Luís Tinoco

Personal information
- Full name: Luís Fernando Gonçalves Fernandes Tinoco
- Date of birth: 17 October 1986 (age 39)
- Place of birth: Barcelos, Portugal
- Height: 1.86 m (6 ft 1 in)
- Position: Left-back

Team information
- Current team: Santa Maria

Youth career
- 1997–2005: Gil Vicente

Senior career*
- Years: Team / Apps / (Gls)
- 2005–2008: Gil Vicente / 4 / (0)
- 2006–2007: → Valdevez (loan)
- 2007–2008: → Vianense (loan)
- 2008–2009: Monopoli / 16 / (0)
- 2009–2010: Vianense / 28 / (1)
- 2010–2012: Beira-Mar / 1 / (0)
- 2011: → Moreirense (loan) / 7 / (0)
- 2011–2012: → Estoril (loan) / 8 / (0)
- 2012–2013: Naval / 40 / (2)
- 2013–2015: Arouca / 40 / (0)
- 2015–2016: Tondela / 11 / (0)
- 2016–2017: União Madeira / 15 / (0)
- 2017–2018: Gil Vicente / 22 / (1)
- 2018–2019: Oliveirense / 20 / (1)
- 2019–2020: Felgueiras 1932 / 13 / (1)
- 2020–2023: Santa Maria / 18 / (0)
- Total:  / 243 / (6)

= Luís Tinoco (footballer) =

Portuguese footballer (born 1986)

Luís Fernando Gonçalves Fernandes Tinoco (born 17 October 1986) is a Portuguese former footballer who played as a left-back.

==Club career==
Born in Barcelos, Tinoco reached local Gil Vicente FC's youth system at the age of 10. He appeared in four Primeira Liga games towards the end of the 2004–05 season, but went on to spend the following years on loan to amateur clubs, being released from contract in 2008 and joining another lower-league side, Italy's SS Monopoli 1966.

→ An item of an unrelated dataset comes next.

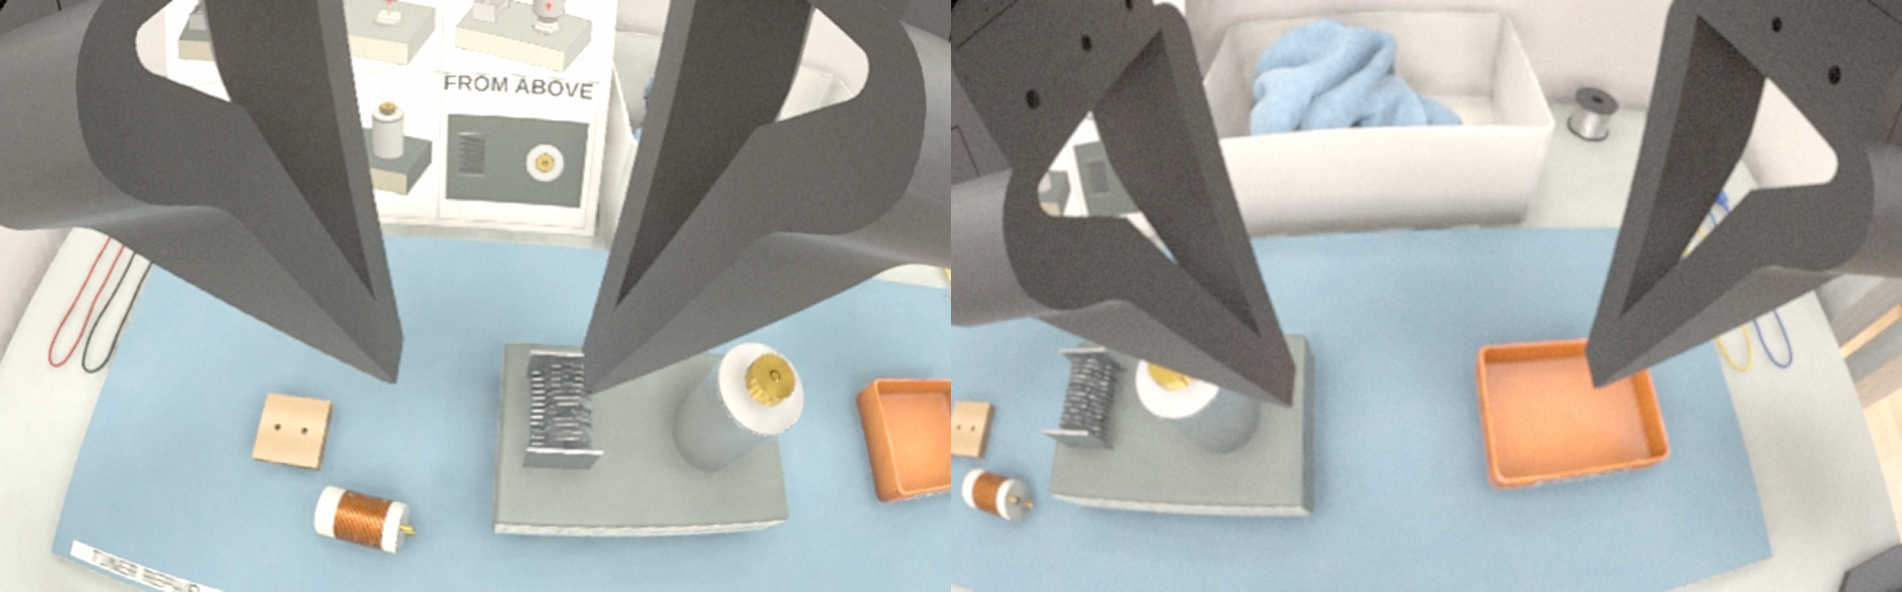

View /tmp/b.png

In the summer of 2010, Tinoco returned to his country's top division, but only featured once in the league with S.C. Beira-Mar, being loaned twice to teams in the Segunda Liga. For the 2012–13 campaign he signed with another club in the latter tier, Associação Naval 1º de Maio.

Following Naval's relegation to the third division due to irregularities, Tinoco moved to newly promoted F.C. Arouca in late June 2013. He was presented the following month alongside Rui Sacramento.

On 24 June 2015, having been relatively played during his stint, Tinoco signed a one-year deal with C.D. Tondela.